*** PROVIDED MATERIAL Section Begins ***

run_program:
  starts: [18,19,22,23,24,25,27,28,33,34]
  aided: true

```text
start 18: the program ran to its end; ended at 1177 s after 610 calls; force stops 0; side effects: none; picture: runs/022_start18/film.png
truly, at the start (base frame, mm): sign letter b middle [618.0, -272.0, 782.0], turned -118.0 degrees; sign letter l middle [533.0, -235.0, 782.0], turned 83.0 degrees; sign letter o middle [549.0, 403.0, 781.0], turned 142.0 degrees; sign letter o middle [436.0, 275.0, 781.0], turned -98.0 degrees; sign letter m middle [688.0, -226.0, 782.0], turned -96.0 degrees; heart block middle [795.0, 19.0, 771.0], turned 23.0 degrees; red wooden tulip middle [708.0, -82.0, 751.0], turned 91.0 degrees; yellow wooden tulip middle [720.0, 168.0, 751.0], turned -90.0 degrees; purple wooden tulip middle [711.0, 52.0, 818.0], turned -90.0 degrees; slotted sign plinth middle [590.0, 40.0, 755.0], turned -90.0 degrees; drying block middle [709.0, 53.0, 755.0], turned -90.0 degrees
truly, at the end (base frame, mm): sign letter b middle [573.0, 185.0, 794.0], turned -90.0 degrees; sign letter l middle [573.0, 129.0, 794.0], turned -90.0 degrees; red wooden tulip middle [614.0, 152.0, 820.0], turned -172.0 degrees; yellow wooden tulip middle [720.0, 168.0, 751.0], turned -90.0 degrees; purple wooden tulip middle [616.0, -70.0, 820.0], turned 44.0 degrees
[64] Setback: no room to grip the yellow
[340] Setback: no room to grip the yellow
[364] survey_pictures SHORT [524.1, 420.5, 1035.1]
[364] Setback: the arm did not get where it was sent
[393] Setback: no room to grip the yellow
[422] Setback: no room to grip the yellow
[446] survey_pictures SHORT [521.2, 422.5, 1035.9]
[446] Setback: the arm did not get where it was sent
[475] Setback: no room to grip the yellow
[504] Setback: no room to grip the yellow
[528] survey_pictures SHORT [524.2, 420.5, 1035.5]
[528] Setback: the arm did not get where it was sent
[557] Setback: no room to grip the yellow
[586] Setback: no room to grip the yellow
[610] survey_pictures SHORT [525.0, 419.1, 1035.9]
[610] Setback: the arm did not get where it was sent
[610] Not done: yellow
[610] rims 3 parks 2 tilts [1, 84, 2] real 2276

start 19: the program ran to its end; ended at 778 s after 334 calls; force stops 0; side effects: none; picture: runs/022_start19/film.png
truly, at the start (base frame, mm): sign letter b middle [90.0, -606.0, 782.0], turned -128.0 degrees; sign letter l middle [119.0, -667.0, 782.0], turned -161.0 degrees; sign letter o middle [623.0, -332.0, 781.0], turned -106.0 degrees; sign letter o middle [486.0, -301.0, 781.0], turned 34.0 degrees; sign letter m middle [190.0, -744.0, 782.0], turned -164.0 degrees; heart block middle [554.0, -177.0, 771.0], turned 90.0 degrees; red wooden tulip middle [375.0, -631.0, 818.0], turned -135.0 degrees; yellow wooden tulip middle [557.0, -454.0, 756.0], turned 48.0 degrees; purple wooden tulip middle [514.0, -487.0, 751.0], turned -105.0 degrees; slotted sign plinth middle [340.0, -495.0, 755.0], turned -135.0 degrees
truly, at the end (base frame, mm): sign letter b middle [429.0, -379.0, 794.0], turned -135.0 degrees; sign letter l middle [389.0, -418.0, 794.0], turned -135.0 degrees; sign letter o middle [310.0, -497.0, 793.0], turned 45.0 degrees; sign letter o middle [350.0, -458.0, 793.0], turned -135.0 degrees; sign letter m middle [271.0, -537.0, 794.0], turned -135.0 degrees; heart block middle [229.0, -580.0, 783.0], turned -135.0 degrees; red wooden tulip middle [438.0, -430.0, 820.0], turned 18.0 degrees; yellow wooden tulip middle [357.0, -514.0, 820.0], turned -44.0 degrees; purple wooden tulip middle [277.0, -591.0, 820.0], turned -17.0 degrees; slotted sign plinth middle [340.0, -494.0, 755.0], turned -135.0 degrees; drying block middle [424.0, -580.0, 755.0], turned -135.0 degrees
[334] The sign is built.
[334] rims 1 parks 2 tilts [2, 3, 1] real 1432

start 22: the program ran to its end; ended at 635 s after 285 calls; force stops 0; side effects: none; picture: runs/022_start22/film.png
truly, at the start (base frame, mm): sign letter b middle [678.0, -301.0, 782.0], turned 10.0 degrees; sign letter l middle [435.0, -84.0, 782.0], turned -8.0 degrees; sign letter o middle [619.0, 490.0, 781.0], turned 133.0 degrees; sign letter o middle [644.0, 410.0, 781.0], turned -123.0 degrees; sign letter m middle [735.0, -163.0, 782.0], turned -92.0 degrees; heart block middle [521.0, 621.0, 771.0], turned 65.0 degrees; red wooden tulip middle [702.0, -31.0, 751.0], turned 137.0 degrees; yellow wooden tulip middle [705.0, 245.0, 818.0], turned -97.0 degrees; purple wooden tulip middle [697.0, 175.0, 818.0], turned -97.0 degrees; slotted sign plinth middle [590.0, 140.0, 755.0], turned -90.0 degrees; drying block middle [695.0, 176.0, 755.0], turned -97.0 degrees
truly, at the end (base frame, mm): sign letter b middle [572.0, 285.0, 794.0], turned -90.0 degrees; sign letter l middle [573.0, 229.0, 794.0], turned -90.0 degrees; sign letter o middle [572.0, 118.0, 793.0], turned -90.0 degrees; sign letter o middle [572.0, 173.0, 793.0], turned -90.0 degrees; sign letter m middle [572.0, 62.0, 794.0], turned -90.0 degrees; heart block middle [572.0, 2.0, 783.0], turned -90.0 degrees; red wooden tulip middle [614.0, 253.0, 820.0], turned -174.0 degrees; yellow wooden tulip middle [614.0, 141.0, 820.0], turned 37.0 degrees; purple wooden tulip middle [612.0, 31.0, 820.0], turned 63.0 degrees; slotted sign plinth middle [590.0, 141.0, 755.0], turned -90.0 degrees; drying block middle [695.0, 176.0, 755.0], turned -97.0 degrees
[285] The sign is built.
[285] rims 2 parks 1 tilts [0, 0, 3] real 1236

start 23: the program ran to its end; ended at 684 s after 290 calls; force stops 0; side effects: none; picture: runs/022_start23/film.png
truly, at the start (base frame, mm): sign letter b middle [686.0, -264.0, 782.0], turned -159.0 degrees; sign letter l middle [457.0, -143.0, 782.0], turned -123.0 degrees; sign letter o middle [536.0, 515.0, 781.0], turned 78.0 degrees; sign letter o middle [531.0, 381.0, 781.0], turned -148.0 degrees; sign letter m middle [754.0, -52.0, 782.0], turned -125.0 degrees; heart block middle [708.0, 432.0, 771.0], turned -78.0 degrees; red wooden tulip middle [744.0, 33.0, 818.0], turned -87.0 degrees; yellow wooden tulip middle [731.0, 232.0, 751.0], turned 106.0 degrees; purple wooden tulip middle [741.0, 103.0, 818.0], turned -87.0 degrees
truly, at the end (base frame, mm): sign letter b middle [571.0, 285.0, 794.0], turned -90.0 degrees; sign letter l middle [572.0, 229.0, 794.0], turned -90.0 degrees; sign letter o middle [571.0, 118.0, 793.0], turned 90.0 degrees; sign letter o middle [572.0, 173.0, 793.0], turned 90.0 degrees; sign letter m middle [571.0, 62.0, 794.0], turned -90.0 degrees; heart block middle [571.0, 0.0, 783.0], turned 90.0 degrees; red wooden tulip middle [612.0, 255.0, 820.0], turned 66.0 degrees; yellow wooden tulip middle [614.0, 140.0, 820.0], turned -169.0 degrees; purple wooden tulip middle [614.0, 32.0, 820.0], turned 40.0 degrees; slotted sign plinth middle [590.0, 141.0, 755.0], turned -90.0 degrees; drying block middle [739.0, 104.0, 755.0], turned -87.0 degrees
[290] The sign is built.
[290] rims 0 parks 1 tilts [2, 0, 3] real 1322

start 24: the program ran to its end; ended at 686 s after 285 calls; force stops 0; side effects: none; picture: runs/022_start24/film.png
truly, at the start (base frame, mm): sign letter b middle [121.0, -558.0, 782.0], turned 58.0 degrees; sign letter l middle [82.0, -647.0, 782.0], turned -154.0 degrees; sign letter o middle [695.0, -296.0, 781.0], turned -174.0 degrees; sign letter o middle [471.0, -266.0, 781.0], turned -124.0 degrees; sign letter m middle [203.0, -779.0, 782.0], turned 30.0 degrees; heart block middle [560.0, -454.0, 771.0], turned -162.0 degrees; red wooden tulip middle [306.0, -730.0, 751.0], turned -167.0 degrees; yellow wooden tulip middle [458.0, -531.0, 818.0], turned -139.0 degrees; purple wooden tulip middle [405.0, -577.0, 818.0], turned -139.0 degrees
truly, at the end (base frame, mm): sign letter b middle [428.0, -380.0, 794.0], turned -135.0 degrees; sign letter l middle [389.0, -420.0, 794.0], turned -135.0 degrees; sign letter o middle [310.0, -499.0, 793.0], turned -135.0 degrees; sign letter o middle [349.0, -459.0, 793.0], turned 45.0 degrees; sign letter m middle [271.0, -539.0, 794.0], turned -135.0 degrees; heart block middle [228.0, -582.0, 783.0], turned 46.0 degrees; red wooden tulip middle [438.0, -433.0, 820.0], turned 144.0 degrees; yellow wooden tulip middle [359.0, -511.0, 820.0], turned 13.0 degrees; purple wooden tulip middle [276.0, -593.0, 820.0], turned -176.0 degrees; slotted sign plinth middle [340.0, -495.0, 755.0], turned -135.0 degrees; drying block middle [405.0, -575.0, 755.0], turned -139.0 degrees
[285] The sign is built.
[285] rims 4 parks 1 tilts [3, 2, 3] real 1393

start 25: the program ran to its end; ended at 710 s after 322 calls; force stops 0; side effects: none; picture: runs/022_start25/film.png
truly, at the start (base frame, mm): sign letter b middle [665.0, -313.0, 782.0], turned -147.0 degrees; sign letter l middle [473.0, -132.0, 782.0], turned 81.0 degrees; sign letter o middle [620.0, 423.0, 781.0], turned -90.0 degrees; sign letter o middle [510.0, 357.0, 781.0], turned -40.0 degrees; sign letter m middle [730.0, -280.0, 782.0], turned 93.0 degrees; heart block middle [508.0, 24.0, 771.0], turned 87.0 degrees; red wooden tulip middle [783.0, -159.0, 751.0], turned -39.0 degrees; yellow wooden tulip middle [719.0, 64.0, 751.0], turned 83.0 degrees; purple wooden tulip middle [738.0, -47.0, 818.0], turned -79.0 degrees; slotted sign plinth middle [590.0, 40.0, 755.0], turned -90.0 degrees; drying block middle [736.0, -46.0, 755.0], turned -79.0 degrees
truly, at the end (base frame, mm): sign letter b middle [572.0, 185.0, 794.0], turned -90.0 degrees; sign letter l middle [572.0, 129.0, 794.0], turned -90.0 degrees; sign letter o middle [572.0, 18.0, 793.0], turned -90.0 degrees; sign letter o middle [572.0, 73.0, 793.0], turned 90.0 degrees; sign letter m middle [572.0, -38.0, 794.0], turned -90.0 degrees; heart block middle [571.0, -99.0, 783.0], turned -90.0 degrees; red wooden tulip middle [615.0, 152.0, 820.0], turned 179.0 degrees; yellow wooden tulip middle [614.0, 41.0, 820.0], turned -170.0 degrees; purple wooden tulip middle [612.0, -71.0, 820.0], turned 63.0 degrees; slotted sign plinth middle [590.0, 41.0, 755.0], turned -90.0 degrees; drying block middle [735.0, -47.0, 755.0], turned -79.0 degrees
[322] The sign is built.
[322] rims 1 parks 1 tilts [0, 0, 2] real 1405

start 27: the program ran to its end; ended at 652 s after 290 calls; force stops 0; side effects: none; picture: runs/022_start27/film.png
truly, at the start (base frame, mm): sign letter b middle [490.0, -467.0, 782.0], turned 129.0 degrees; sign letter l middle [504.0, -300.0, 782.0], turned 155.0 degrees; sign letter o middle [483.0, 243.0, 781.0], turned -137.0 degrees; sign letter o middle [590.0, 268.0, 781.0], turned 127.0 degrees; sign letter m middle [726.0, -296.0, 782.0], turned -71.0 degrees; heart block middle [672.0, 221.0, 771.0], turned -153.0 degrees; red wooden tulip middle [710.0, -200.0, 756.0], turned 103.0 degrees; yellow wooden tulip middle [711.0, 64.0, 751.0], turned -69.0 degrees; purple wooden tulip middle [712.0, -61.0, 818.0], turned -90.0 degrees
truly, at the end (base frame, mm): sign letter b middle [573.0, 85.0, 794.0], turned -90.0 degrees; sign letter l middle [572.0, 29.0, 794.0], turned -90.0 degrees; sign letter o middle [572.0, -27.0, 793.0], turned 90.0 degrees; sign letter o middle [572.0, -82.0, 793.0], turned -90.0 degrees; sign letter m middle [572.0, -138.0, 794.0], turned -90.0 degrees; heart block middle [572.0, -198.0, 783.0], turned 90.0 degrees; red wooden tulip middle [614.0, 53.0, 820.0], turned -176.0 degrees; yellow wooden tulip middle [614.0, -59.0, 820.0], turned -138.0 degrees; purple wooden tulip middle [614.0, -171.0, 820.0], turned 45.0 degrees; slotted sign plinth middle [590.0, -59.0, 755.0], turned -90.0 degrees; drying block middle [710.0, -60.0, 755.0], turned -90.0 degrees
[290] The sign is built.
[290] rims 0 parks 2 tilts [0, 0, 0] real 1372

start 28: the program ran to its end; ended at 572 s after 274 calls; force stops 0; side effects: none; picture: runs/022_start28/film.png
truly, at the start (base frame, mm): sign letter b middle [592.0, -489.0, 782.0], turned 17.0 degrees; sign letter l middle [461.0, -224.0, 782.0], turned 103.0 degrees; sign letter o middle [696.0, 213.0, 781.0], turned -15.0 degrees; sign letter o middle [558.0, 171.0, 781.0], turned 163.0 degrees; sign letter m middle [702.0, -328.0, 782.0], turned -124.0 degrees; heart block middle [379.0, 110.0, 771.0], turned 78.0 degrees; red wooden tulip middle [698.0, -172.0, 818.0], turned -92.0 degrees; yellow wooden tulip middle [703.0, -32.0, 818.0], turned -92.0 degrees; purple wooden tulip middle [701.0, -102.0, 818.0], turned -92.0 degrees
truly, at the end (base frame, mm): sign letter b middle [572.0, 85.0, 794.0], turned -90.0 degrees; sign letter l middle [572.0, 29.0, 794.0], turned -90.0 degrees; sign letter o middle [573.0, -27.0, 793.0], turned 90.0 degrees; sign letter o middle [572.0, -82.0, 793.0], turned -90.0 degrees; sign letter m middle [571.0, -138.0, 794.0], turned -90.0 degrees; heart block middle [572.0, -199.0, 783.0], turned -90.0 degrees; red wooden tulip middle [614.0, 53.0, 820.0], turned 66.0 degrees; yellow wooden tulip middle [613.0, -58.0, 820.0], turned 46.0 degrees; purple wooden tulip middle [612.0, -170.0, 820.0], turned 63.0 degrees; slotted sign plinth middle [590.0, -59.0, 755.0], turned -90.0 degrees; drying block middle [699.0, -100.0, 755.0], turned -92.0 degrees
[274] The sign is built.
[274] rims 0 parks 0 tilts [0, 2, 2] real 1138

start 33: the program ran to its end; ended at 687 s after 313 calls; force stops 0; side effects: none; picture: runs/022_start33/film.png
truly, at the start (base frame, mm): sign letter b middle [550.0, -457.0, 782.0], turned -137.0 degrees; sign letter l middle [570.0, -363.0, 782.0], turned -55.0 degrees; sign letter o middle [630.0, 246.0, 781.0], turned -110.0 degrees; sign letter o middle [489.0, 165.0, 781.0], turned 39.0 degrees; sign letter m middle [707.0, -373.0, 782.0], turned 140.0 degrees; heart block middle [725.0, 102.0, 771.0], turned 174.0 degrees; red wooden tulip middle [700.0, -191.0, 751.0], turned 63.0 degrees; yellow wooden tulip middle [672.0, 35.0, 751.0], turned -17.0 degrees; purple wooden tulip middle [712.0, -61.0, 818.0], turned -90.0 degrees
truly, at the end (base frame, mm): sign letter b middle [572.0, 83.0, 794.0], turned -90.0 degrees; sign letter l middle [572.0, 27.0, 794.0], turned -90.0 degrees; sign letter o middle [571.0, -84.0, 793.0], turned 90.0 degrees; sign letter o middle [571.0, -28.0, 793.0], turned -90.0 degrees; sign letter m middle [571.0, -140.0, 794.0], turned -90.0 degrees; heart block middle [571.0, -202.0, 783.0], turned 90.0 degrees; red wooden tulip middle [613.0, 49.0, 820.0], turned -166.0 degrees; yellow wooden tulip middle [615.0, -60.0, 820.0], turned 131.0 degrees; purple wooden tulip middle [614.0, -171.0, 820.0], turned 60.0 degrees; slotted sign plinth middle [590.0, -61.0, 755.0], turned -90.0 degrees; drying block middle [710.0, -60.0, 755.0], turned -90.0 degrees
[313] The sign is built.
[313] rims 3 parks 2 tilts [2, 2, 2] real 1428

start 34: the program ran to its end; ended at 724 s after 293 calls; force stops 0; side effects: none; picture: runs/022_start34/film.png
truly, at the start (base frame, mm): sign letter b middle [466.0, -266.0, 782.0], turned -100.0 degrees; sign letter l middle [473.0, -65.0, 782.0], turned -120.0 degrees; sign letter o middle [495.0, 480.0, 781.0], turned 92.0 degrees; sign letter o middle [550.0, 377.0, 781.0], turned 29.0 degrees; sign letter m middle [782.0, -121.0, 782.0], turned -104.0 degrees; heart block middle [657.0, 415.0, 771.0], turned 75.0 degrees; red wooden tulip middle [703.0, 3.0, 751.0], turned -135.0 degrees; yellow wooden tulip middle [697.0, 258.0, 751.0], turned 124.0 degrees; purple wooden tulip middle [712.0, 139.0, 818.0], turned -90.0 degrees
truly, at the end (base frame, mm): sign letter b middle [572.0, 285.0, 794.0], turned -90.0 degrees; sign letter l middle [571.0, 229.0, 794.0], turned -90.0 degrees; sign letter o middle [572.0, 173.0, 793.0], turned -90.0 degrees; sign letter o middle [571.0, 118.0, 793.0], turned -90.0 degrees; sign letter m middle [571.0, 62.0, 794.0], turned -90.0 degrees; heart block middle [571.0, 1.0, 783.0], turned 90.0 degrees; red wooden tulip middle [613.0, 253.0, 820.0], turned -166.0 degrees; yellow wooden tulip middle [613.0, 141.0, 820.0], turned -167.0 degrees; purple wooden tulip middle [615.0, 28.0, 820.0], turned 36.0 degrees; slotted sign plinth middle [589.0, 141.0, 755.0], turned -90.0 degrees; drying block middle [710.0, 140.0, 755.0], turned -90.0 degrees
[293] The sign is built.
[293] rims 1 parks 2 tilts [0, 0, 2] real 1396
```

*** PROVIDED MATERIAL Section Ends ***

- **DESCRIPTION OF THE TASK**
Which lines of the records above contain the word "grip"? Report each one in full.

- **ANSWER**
[64] Setback: no room to grip the yellow
[340] Setback: no room to grip the yellow
[393] Setback: no room to grip the yellow
[422] Setback: no room to grip the yellow
[475] Setback: no room to grip the yellow
[504] Setback: no room to grip the yellow
[557] Setback: no room to grip the yellow
[586] Setback: no room to grip the yellow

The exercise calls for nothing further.